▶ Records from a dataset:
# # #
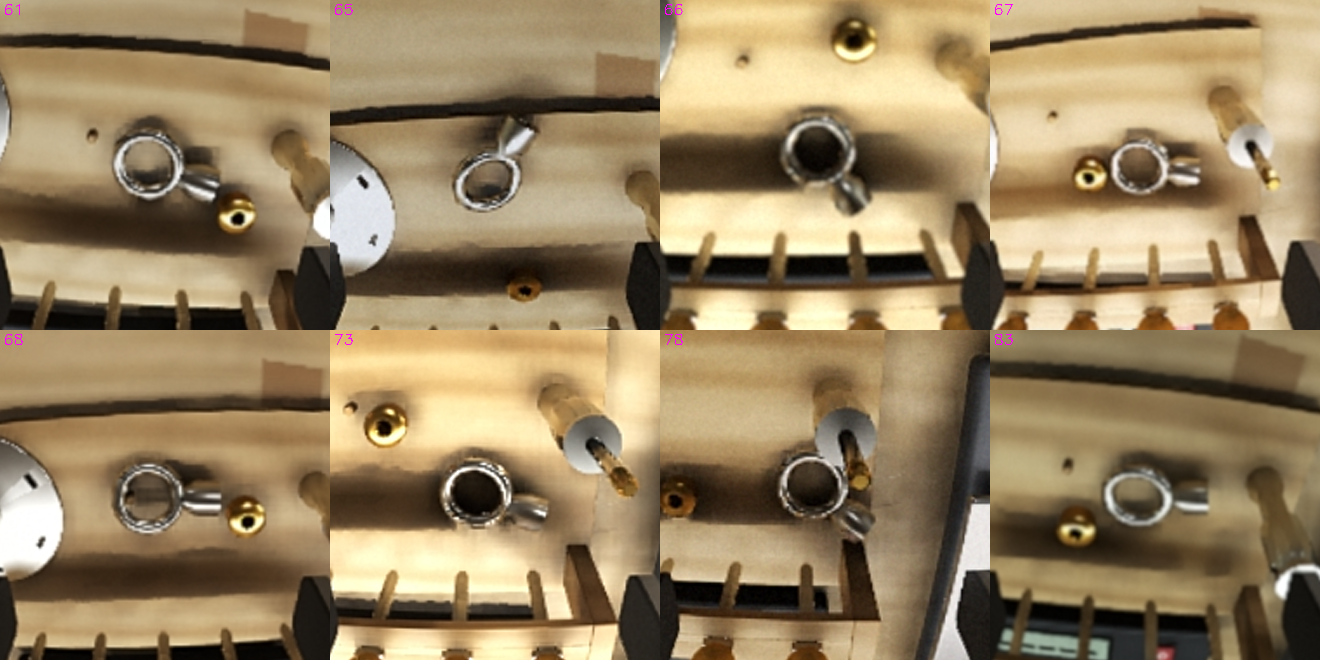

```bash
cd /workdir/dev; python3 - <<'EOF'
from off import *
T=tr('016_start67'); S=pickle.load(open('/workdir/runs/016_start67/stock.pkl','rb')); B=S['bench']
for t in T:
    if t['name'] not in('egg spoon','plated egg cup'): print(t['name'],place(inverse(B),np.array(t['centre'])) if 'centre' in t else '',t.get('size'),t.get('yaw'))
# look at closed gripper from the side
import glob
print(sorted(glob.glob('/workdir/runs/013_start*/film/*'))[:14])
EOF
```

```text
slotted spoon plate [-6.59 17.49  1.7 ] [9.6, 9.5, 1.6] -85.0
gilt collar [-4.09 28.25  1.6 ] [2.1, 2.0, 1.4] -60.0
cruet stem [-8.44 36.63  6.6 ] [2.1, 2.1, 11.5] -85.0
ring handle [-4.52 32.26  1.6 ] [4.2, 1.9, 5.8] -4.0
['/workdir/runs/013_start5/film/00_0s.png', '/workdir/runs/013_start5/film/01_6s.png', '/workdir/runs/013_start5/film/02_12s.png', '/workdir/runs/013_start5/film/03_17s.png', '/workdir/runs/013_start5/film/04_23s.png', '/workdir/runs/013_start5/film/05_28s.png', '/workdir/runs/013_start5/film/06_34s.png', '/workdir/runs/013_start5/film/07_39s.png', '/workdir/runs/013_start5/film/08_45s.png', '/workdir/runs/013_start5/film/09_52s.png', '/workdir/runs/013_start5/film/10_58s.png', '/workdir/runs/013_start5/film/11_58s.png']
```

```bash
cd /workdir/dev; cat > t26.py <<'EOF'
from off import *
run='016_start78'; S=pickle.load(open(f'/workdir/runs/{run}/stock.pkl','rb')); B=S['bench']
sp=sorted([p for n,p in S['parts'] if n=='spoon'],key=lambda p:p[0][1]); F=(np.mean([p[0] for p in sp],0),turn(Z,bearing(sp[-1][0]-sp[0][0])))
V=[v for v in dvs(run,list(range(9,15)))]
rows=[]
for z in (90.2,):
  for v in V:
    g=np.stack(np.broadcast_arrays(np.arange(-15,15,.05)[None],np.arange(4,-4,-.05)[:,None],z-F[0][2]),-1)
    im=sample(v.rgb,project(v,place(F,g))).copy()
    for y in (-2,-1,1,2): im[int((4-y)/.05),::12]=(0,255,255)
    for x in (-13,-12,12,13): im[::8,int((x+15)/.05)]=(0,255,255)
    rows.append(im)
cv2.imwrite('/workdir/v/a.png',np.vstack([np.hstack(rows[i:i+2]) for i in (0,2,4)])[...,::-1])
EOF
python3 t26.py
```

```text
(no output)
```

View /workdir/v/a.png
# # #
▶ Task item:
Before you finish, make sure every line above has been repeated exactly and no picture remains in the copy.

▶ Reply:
```bash
cd /workdir/dev; python3 - <<'EOF'
from off import *
T=tr('016_start67'); S=pickle.load(open('/workdir/runs/016_start67/stock.pkl','rb')); B=S['bench']
for t in T:
    if t['name'] not in('egg spoon','plated egg cup'): print(t['name'],place(inverse(B),np.array(t['centre'])) if 'centre' in t else '',t.get('size'),t.get('yaw'))
# look at closed gripper from the side
import glob
print(sorted(glob.glob('/workdir/runs/013_start*/film/*'))[:14])
EOF
```

```text
slotted spoon plate [-6.59 17.49  1.7 ] [9.6, 9.5, 1.6] -85.0
gilt collar [-4.09 28.25  1.6 ] [2.1, 2.0, 1.4] -60.0
cruet stem [-8.44 36.63  6.6 ] [2.1, 2.1, 11.5] -85.0
ring handle [-4.52 32.26  1.6 ] [4.2, 1.9, 5.8] -4.0
['/workdir/runs/013_start5/film/00_0s.png', '/workdir/runs/013_start5/film/01_6s.png', '/workdir/runs/013_start5/film/02_12s.png', '/workdir/runs/013_start5/film/03_17s.png', '/workdir/runs/013_start5/film/04_23s.png', '/workdir/runs/013_start5/film/05_28s.png', '/workdir/runs/013_start5/film/06_34s.png', '/workdir/runs/013_start5/film/07_39s.png', '/workdir/runs/013_start5/film/08_45s.png', '/workdir/runs/013_start5/film/09_52s.png', '/workdir/runs/013_start5/film/10_58s.png', '/workdir/runs/013_start5/film/11_58s.png']
```

```bash
cd /workdir/dev; cat > t26.py <<'EOF'
from off import *
run='016_start78'; S=pickle.load(open(f'/workdir/runs/{run}/stock.pkl','rb')); B=S['bench']
sp=sorted([p for n,p in S['parts'] if n=='spoon'],key=lambda p:p[0][1]); F=(np.mean([p[0] for p in sp],0),turn(Z,bearing(sp[-1][0]-sp[0][0])))
V=[v for v in dvs(run,list(range(9,15)))]
rows=[]
for z in (90.2,):
  for v in V:
    g=np.stack(np.broadcast_arrays(np.arange(-15,15,.05)[None],np.arange(4,-4,-.05)[:,None],z-F[0][2]),-1)
    im=sample(v.rgb,project(v,place(F,g))).copy()
    for y in (-2,-1,1,2): im[int((4-y)/.05),::12]=(0,255,255)
    for x in (-13,-12,12,13): im[::8,int((x+15)/.05)]=(0,255,255)
    rows.append(im)
cv2.imwrite('/workdir/v/a.png',np.vstack([np.hstack(rows[i:i+2]) for i in (0,2,4)])[...,::-1])
EOF
python3 t26.py
```

```text
(no output)
```

View /workdir/v/a.png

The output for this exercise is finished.